McChord Reservist shoots straight from the hip about new command

  • Published
  • By Staff Sgt. Rachael Garneau
  • 446th Airlift Wing Public Affairs
In the midst of 280 acres of flat Colorado farmland, stands a man with the gaze of Clint Eastwood. His day will include bailing hay, tending his barn or herding cattle with his son. It's hard work, but at least he can look out at his ranch and admire the fruits of his labor.

This dream life is a reality for Col. Leon Barringer, the newly-appointed 446th Aeromedical Staging Squadron commander here.

Once a month, Barringer swaps his cowboy boots for combat boots and hoofs it from his Colorado home to his duty station here at McChord Field. In addition to his command role with ASTS, he works as a civilian large-animal veterinarian at both his ranch in Fairplay, Colo., and near his home in Monument, Colo.
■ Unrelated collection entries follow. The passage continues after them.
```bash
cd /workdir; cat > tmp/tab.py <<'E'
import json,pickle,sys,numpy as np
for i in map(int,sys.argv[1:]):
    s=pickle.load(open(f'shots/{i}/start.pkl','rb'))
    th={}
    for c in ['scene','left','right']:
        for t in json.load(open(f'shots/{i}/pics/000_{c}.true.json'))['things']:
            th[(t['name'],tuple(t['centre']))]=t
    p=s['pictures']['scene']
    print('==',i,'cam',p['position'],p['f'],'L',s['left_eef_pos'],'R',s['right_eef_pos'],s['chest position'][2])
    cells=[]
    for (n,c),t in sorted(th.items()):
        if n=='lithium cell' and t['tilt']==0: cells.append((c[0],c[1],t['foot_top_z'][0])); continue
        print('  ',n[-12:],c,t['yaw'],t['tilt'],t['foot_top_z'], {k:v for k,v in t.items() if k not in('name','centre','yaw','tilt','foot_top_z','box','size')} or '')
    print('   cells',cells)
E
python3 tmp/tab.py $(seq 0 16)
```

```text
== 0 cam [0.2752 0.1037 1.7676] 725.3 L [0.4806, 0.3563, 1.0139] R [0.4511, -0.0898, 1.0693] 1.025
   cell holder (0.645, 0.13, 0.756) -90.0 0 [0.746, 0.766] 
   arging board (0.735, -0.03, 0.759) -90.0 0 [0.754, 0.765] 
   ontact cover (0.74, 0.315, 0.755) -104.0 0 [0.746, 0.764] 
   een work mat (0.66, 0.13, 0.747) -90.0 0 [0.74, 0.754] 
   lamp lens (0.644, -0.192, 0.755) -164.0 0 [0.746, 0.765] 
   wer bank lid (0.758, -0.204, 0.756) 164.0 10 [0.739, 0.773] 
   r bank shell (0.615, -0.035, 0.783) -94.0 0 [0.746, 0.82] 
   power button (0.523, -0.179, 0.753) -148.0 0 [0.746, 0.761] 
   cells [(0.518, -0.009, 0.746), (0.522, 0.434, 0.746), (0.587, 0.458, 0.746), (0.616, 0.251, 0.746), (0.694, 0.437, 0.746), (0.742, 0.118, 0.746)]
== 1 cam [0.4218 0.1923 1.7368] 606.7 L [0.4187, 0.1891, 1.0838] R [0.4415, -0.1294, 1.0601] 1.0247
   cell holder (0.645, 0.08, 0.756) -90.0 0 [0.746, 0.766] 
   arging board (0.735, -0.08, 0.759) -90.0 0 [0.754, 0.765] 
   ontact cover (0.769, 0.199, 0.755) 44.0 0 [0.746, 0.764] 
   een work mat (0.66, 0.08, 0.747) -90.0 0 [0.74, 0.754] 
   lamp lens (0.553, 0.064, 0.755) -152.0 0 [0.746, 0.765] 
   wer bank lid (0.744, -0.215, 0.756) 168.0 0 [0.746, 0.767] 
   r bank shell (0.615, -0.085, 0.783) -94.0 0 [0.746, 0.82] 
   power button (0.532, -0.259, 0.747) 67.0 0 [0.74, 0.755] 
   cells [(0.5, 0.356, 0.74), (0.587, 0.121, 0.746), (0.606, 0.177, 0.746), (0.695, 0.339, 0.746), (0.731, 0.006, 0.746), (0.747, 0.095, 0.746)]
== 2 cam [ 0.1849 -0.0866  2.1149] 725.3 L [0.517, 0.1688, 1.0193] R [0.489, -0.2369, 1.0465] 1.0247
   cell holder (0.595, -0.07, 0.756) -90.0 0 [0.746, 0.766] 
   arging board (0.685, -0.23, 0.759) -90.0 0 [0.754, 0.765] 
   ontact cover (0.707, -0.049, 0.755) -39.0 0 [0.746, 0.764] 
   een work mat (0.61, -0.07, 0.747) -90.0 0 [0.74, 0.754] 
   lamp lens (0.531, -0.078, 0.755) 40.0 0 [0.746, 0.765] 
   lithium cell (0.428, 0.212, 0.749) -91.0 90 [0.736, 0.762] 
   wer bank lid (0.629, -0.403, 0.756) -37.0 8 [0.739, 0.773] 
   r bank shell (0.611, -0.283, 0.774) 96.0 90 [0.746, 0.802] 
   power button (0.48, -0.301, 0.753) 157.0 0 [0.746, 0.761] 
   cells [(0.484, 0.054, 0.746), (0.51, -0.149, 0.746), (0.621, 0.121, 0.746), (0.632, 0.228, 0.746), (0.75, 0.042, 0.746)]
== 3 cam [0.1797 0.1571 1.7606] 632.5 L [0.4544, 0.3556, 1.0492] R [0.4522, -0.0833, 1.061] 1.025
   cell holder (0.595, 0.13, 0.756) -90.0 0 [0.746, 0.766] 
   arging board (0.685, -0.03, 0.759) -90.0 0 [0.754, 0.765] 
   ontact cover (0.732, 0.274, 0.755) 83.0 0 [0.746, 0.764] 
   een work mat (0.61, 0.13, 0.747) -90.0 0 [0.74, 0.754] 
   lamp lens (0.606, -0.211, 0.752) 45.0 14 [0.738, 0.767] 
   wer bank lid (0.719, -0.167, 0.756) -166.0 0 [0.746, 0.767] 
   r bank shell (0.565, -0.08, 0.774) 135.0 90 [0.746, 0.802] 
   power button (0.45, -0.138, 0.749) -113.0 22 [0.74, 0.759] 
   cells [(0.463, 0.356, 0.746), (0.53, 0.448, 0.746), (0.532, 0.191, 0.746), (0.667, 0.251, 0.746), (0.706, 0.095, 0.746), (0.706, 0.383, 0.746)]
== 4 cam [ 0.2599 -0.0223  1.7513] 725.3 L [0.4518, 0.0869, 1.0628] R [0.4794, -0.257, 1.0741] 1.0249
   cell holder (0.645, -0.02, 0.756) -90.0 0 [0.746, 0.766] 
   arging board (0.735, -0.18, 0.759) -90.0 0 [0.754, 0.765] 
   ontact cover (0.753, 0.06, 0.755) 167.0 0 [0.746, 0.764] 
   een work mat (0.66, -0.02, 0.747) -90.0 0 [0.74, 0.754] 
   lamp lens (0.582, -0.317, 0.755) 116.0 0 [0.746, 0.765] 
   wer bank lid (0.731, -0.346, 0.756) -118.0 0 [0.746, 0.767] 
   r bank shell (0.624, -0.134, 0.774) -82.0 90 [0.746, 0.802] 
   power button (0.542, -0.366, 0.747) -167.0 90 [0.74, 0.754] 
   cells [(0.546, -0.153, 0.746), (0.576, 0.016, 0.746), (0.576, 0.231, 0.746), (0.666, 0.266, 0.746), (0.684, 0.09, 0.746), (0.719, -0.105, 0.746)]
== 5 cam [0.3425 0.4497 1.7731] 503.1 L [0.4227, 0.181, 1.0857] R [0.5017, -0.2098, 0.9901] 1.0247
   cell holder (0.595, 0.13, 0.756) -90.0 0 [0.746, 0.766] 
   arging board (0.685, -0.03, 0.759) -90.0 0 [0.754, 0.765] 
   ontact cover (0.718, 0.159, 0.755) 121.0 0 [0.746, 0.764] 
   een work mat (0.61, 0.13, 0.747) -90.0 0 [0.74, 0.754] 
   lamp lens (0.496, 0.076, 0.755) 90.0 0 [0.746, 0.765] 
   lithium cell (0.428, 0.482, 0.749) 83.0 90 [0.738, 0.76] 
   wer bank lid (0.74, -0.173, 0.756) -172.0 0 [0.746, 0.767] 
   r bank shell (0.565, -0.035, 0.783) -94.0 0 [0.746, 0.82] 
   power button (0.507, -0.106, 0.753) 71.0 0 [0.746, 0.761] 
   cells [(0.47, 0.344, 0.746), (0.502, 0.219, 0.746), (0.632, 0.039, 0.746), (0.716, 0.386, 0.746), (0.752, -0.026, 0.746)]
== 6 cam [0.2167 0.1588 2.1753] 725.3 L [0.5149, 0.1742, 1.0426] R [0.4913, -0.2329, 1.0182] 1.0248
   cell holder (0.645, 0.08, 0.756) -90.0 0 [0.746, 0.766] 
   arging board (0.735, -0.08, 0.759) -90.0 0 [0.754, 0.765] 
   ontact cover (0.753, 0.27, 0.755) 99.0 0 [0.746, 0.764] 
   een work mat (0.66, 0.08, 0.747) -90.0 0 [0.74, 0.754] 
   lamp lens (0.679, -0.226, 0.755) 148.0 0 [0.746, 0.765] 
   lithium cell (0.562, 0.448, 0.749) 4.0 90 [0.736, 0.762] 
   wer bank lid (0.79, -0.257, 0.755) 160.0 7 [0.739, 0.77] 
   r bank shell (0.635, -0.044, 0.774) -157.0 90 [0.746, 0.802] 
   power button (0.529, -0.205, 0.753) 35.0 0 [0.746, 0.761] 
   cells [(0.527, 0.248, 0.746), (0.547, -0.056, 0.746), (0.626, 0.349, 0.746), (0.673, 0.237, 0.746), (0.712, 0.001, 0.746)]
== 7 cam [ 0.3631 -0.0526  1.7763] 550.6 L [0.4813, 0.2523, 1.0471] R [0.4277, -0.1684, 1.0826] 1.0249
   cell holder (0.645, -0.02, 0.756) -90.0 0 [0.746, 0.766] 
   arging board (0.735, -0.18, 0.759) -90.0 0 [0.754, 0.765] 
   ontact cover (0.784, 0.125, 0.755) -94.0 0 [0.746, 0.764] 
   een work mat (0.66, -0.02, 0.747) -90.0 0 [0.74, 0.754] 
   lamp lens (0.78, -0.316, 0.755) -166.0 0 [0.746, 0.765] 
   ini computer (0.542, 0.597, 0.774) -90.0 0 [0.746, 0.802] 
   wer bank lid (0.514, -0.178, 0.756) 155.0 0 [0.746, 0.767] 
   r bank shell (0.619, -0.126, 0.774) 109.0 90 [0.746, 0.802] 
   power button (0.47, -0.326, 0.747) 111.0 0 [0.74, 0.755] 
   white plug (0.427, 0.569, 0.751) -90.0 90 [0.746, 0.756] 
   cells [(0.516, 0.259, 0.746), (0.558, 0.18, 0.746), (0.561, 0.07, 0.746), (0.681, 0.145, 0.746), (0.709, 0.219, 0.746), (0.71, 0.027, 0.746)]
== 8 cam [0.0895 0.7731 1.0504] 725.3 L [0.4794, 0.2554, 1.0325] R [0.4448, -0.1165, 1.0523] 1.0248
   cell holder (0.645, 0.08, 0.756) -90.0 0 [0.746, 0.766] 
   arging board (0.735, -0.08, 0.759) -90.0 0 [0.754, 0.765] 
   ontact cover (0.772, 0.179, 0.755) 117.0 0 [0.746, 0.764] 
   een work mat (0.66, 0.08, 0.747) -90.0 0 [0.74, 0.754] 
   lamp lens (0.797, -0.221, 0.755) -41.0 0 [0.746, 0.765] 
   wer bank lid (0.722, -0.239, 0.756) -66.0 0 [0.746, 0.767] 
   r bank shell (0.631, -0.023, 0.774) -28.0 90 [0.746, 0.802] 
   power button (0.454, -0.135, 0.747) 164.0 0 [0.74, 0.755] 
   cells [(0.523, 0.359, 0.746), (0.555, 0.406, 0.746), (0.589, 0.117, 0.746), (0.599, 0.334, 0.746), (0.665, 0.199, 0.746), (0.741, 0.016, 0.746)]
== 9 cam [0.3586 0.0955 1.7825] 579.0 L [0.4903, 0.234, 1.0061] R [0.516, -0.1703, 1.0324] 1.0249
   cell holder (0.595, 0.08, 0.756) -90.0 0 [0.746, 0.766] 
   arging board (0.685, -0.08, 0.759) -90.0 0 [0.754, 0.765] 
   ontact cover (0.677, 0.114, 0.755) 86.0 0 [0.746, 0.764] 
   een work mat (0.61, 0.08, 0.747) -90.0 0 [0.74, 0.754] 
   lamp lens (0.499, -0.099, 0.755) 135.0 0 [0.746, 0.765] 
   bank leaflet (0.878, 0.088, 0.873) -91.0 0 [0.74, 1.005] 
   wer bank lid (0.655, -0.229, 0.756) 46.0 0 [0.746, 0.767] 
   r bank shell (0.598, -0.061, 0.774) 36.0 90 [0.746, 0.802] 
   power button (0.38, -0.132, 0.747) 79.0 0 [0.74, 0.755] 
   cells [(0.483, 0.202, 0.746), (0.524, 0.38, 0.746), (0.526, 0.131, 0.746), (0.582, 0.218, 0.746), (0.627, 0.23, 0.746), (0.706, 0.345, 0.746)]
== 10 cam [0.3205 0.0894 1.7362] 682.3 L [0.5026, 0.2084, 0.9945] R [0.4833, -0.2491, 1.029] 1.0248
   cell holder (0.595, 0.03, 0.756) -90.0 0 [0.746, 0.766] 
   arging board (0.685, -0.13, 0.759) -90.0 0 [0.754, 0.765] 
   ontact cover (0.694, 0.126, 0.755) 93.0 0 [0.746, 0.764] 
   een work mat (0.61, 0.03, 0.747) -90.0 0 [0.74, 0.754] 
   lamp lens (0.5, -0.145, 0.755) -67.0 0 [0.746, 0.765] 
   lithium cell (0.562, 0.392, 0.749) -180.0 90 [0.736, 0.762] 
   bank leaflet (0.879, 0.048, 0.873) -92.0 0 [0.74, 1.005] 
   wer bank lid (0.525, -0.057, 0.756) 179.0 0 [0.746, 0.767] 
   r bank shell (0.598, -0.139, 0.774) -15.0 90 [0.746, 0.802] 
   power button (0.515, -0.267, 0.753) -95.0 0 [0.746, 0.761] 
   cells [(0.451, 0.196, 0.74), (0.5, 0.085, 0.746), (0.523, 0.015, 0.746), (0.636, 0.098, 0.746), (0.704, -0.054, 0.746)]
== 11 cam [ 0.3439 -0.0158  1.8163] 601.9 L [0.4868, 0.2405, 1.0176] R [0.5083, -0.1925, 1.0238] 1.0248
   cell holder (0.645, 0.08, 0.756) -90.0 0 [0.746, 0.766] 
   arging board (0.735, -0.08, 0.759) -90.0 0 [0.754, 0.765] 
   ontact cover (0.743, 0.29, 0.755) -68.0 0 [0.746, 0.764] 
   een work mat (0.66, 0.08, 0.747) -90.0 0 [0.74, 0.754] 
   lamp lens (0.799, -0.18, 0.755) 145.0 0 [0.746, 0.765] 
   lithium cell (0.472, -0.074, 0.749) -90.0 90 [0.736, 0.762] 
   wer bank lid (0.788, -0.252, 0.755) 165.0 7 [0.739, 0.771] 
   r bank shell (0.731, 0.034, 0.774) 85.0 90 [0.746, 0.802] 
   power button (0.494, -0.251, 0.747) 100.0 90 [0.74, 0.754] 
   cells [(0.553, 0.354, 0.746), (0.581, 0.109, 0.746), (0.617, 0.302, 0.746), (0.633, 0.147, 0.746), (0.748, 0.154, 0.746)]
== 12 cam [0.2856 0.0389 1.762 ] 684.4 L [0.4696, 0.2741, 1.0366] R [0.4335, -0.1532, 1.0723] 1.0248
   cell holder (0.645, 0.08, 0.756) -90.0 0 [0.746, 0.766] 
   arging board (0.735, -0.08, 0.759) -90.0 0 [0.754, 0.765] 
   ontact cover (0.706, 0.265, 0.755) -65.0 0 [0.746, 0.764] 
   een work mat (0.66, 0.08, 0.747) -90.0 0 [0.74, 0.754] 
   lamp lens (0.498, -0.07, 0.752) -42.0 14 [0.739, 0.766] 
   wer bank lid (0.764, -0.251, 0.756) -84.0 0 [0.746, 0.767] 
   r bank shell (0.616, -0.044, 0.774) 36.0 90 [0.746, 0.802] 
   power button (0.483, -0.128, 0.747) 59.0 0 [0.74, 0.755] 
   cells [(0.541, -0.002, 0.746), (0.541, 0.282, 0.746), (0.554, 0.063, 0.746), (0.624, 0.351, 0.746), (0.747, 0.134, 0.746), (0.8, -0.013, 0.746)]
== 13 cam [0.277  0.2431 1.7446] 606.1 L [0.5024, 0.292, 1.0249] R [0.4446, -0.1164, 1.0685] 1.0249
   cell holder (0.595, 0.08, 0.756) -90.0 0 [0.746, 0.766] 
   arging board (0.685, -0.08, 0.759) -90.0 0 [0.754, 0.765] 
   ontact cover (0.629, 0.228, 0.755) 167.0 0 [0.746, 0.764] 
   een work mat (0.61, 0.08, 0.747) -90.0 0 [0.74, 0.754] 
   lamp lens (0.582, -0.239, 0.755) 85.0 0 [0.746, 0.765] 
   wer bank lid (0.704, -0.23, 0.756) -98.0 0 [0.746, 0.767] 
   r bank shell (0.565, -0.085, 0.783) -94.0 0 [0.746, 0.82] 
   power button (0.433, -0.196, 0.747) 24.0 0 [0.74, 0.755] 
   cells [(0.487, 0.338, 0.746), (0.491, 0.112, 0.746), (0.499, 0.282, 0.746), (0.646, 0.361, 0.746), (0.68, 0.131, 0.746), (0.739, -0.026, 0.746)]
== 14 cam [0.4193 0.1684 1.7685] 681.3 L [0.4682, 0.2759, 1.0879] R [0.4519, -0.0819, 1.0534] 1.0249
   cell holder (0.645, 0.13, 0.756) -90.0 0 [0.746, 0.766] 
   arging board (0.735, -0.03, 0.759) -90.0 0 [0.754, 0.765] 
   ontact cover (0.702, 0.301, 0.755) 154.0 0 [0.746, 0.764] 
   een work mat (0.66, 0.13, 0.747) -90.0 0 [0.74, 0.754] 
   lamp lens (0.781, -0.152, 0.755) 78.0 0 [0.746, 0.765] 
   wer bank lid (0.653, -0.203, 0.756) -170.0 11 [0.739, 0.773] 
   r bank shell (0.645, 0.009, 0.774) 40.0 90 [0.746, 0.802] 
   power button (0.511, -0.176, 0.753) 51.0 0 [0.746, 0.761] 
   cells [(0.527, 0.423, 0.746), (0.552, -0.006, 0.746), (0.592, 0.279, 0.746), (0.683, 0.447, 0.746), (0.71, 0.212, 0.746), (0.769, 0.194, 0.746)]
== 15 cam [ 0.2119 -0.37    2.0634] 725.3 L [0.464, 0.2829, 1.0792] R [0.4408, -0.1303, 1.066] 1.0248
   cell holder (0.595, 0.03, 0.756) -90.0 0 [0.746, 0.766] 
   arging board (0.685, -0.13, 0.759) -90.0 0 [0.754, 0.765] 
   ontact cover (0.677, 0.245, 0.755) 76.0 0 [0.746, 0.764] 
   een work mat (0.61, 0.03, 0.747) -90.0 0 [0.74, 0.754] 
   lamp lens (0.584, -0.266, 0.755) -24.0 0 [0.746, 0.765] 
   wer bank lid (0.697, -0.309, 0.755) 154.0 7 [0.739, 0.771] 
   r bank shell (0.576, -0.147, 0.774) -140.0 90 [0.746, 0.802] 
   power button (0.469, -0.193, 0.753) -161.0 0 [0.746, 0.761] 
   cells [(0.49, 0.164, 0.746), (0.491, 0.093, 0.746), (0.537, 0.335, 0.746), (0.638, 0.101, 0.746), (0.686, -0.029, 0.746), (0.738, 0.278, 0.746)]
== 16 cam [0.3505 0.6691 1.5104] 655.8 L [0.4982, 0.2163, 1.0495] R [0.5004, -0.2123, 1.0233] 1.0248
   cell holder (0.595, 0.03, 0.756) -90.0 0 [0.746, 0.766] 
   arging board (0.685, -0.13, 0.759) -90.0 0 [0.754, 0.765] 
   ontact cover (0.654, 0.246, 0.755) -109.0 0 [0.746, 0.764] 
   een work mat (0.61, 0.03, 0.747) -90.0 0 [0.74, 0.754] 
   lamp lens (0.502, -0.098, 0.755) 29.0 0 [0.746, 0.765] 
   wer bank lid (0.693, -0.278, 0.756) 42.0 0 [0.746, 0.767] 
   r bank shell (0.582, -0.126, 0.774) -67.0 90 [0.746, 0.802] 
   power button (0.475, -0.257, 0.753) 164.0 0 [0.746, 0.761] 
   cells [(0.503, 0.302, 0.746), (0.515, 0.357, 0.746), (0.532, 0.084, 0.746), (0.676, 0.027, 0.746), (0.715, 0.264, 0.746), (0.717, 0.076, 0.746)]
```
However, Barringer's history isn't all about helping four-legged patients. He's a combat veteran with medic experience on the battlefield. He also served with Special Forces in the Army Reserve for 16 years.

"I think having a special operations background teaches you not to panic in chaos," said Barringer. "In fact, you can thrive in chaos. In this position, with a lot of things happening around you, there is no such thing as a normal drill weekend. If someone came in here right now with some sort of catastrophic problem, my training would be to deduce it to the integral parts and move through it. I'm not going to lose control with a knee-jerk reaction."

Barringer joined the 446th ASTS in 2005 as a Public Health officer. His most recent deployment was in 2011 when he acted as the deputy command surgeon in Kabul, Afghanistan. Because of this background, he believes in having a well-prepared, mobile force.

"I need my unit to be ready, regardless of the circumstances," said Barringer. "So when our phone rings, if it's support for a civilian catastrophe, a (Department of Defense) response to a threat, whatever it is, they need to be ready. Our primary mission is to go out and save lives. If you're not about packing up and heading out, you're probably in the wrong unit. You need to be ready to go."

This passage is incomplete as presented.